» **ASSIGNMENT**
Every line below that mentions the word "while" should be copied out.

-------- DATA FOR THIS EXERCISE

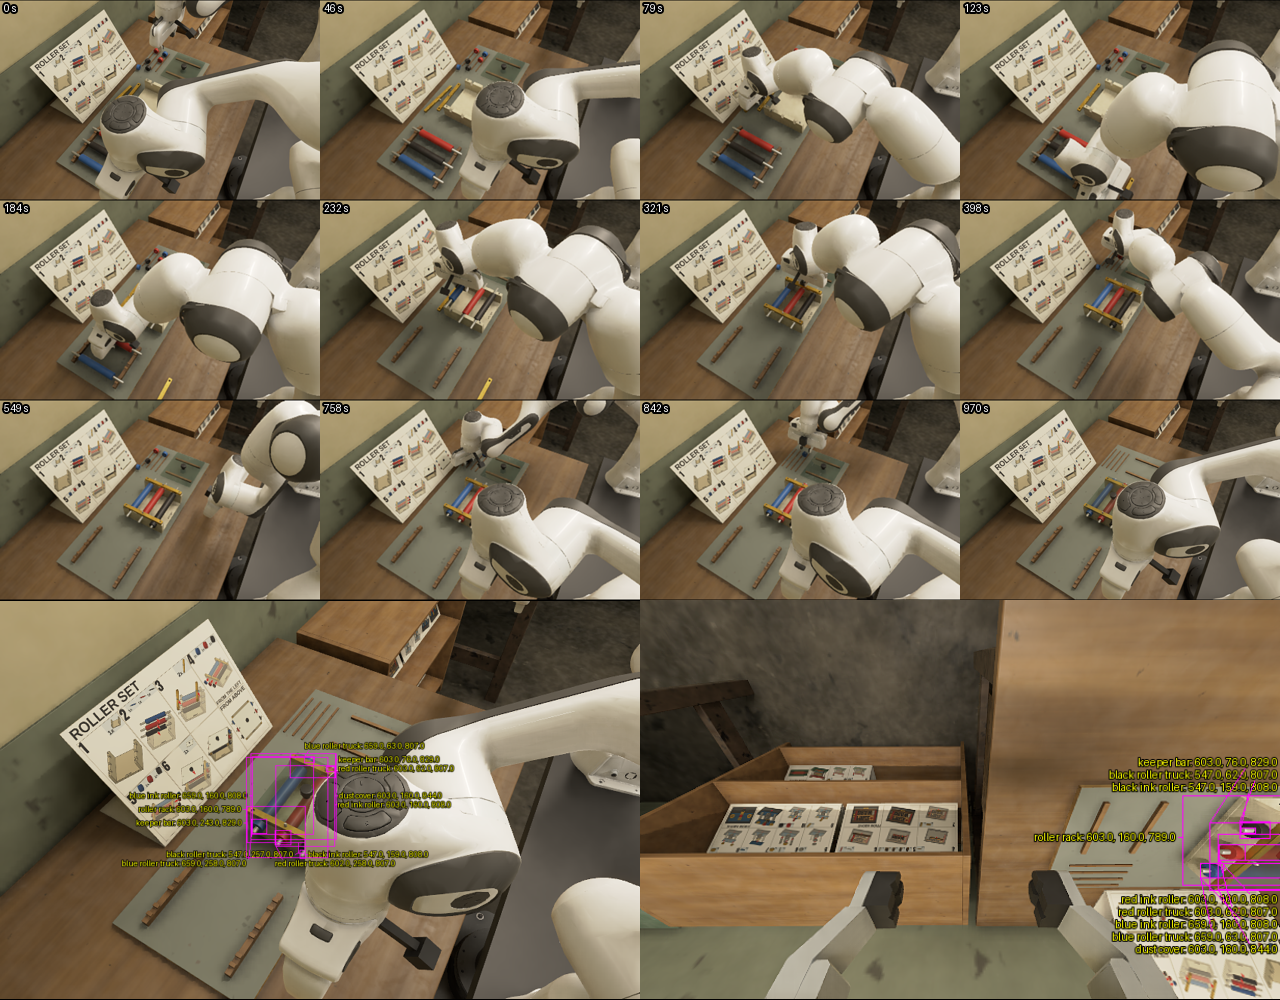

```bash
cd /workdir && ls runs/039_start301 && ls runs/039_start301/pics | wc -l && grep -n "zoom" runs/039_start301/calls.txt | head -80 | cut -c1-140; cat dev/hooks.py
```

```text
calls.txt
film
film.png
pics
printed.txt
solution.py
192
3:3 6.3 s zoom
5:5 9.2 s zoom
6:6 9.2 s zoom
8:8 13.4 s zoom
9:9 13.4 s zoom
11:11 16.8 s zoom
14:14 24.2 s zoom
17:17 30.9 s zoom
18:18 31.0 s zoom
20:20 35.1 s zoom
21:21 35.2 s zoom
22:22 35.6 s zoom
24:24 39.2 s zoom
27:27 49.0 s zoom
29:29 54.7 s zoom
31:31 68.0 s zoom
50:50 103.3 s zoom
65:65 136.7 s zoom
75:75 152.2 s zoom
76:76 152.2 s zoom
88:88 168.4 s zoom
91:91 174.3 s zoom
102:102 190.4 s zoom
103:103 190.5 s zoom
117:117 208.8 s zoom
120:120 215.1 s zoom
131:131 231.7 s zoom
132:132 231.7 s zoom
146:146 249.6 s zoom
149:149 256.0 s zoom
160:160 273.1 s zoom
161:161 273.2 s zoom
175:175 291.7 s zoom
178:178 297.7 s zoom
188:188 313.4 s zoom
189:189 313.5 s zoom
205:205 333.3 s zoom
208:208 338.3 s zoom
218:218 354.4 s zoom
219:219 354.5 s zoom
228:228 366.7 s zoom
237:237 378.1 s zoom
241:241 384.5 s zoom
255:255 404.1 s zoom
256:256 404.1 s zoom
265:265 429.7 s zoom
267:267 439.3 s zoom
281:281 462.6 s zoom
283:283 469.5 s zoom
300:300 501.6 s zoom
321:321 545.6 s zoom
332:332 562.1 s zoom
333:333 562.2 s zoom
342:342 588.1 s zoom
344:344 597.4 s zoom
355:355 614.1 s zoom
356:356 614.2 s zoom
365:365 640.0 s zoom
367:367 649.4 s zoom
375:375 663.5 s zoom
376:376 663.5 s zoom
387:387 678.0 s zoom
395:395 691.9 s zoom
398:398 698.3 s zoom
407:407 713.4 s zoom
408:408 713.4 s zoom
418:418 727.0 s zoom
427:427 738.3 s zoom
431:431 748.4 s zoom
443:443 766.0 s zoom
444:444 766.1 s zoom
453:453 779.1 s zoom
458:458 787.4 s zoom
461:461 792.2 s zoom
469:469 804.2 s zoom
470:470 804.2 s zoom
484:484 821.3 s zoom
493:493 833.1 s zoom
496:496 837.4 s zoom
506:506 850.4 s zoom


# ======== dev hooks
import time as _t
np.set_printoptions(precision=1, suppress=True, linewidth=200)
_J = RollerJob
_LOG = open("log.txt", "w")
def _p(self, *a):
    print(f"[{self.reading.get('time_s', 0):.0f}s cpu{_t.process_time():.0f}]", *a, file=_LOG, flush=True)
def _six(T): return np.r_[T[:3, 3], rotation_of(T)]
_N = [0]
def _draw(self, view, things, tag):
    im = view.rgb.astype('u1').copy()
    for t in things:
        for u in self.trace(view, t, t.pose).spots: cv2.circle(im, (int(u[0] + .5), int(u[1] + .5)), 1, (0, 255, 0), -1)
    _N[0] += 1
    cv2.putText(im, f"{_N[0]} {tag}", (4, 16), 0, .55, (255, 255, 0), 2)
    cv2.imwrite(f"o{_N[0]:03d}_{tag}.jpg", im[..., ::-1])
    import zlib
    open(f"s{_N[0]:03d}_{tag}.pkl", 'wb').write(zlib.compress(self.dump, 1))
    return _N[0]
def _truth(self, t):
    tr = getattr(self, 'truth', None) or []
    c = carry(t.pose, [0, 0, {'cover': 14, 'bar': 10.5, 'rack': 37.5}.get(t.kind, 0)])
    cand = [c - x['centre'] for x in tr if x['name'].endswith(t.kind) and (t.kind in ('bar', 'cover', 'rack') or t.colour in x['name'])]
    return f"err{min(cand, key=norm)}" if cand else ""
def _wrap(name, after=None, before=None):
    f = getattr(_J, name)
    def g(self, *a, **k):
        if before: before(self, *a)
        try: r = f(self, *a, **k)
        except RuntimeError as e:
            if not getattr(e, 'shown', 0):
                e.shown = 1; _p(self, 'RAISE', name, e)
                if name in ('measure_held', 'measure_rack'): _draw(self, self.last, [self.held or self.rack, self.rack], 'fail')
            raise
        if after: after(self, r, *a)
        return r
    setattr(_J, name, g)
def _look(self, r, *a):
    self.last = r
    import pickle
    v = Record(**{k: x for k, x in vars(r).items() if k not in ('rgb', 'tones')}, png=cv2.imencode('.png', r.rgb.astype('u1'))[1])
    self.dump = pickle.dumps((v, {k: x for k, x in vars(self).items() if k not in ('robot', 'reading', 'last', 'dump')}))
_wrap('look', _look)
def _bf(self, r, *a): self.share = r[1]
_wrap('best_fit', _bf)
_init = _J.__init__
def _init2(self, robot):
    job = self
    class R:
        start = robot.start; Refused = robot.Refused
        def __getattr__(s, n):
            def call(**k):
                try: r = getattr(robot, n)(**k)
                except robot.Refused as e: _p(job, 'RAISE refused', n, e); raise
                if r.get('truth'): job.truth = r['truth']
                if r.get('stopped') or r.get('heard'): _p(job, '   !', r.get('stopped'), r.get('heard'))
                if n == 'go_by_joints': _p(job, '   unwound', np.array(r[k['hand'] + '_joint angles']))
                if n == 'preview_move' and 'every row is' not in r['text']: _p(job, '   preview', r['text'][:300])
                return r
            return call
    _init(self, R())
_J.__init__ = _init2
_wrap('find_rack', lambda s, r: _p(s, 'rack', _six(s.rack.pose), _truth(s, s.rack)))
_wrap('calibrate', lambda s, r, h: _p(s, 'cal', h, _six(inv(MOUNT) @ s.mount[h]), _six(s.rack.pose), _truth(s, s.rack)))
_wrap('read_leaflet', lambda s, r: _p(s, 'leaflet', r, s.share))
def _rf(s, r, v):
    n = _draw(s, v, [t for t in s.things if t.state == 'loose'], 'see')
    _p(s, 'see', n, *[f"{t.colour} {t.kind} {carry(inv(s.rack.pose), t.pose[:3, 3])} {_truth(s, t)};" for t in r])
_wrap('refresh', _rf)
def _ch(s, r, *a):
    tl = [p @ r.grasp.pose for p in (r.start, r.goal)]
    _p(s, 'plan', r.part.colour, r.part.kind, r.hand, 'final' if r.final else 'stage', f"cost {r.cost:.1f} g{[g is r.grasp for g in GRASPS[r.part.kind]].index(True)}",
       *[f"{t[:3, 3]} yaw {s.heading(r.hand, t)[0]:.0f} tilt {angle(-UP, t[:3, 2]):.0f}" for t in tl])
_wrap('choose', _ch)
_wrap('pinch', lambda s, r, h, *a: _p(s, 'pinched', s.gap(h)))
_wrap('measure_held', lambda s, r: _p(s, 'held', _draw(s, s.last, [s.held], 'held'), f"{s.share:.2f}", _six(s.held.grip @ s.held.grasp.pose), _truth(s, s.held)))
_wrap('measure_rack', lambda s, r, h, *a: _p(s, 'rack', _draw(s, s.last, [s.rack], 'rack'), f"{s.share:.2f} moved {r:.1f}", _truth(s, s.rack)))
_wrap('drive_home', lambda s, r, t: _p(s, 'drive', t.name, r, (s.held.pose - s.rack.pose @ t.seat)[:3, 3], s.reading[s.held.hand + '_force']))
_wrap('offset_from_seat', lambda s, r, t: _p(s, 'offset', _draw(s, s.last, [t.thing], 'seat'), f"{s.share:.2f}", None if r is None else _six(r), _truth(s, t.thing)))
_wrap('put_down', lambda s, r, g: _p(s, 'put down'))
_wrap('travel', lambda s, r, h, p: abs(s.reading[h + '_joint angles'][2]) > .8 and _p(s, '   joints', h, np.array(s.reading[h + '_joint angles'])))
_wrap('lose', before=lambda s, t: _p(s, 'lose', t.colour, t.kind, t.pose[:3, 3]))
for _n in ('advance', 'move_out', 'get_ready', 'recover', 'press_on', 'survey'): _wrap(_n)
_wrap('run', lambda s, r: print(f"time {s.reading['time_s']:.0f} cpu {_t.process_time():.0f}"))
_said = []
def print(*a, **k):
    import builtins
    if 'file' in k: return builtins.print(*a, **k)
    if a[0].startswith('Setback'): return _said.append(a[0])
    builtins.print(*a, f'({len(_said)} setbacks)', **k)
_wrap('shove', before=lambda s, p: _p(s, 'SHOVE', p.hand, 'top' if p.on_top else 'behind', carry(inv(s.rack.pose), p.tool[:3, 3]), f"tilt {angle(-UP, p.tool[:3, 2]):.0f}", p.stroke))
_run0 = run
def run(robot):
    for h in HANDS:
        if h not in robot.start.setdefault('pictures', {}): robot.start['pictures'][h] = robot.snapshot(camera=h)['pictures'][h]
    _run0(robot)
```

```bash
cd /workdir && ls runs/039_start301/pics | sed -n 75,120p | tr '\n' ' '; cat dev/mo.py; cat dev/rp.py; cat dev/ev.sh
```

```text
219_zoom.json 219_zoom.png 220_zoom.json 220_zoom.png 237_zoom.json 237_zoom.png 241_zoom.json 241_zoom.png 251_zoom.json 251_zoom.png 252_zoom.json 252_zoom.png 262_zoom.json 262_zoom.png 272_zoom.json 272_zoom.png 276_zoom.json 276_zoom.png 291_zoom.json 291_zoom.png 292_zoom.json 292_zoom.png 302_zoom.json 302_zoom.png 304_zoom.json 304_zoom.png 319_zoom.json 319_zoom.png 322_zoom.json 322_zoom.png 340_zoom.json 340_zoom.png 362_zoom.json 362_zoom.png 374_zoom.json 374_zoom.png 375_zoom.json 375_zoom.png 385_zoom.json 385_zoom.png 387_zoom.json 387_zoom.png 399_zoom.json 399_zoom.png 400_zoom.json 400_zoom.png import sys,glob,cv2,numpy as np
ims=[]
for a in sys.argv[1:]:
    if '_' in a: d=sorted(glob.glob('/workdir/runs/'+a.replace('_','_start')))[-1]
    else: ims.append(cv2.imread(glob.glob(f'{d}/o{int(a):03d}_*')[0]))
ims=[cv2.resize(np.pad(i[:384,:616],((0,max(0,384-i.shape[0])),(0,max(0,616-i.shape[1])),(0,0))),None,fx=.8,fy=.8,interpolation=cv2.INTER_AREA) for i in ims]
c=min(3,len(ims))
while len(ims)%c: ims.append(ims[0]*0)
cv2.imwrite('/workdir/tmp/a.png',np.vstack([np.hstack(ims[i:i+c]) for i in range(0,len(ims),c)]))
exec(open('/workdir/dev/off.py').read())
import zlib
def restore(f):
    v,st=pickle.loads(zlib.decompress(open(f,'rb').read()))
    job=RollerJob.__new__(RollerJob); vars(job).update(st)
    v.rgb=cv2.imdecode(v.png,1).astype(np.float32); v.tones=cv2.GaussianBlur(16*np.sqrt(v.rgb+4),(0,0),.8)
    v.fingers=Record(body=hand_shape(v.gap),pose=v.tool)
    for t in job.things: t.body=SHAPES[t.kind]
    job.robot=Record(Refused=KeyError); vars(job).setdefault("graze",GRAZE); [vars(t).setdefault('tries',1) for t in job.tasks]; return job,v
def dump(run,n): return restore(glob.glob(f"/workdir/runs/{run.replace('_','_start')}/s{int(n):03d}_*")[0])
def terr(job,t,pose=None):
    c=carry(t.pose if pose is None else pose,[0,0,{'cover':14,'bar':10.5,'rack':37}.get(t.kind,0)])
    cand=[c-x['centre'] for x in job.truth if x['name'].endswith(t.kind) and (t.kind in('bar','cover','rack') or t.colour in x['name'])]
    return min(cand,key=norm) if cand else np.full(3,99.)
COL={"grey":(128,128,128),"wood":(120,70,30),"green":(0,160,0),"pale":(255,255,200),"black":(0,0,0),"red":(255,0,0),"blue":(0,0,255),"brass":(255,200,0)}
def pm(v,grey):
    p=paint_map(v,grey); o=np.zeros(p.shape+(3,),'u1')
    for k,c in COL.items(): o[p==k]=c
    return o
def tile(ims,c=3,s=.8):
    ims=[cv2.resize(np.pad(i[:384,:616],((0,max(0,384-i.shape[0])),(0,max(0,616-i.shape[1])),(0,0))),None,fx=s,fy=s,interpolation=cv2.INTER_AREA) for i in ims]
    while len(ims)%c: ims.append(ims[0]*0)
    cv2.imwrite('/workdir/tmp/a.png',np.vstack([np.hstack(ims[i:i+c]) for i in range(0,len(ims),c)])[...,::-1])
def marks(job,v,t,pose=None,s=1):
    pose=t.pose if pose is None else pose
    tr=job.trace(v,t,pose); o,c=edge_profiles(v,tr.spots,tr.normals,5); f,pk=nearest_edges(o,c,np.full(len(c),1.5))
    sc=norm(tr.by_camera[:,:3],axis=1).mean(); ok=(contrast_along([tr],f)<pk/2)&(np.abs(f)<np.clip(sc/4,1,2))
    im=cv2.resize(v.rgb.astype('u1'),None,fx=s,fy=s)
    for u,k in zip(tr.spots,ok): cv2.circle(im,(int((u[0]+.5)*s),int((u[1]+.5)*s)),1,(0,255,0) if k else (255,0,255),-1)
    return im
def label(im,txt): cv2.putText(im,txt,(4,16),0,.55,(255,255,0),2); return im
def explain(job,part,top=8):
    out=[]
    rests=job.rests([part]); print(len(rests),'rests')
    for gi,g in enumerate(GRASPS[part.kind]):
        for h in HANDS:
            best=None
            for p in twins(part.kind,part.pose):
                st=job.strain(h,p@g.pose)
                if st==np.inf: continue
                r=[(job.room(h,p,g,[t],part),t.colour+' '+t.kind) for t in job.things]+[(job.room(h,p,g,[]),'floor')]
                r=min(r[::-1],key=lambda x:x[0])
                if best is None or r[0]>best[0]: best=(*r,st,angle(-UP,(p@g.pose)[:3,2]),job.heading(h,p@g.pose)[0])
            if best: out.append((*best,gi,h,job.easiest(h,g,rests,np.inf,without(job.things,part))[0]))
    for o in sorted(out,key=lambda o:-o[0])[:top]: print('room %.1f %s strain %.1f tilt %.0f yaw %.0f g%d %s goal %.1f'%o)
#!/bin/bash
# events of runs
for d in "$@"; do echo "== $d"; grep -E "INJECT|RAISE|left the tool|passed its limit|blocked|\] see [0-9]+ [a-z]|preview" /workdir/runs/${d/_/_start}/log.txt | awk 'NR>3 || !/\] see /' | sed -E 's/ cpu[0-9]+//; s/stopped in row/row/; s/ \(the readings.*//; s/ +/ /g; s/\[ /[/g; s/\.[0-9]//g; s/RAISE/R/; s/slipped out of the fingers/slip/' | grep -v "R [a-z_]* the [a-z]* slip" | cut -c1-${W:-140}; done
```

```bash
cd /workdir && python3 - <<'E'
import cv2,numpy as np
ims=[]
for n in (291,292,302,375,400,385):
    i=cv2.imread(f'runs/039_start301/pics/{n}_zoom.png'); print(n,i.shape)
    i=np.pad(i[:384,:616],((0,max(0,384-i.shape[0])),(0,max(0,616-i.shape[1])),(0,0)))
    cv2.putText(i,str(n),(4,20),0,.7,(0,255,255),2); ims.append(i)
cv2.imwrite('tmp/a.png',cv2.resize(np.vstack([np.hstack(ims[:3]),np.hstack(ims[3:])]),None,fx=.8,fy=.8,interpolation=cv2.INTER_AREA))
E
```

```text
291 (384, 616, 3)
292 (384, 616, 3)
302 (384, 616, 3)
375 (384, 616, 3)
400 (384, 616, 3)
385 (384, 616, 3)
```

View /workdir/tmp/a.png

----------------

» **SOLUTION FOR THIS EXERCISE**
while len(ims)%c: ims.append(ims[0]*0)
    while len(ims)%c: ims.append(ims[0]*0)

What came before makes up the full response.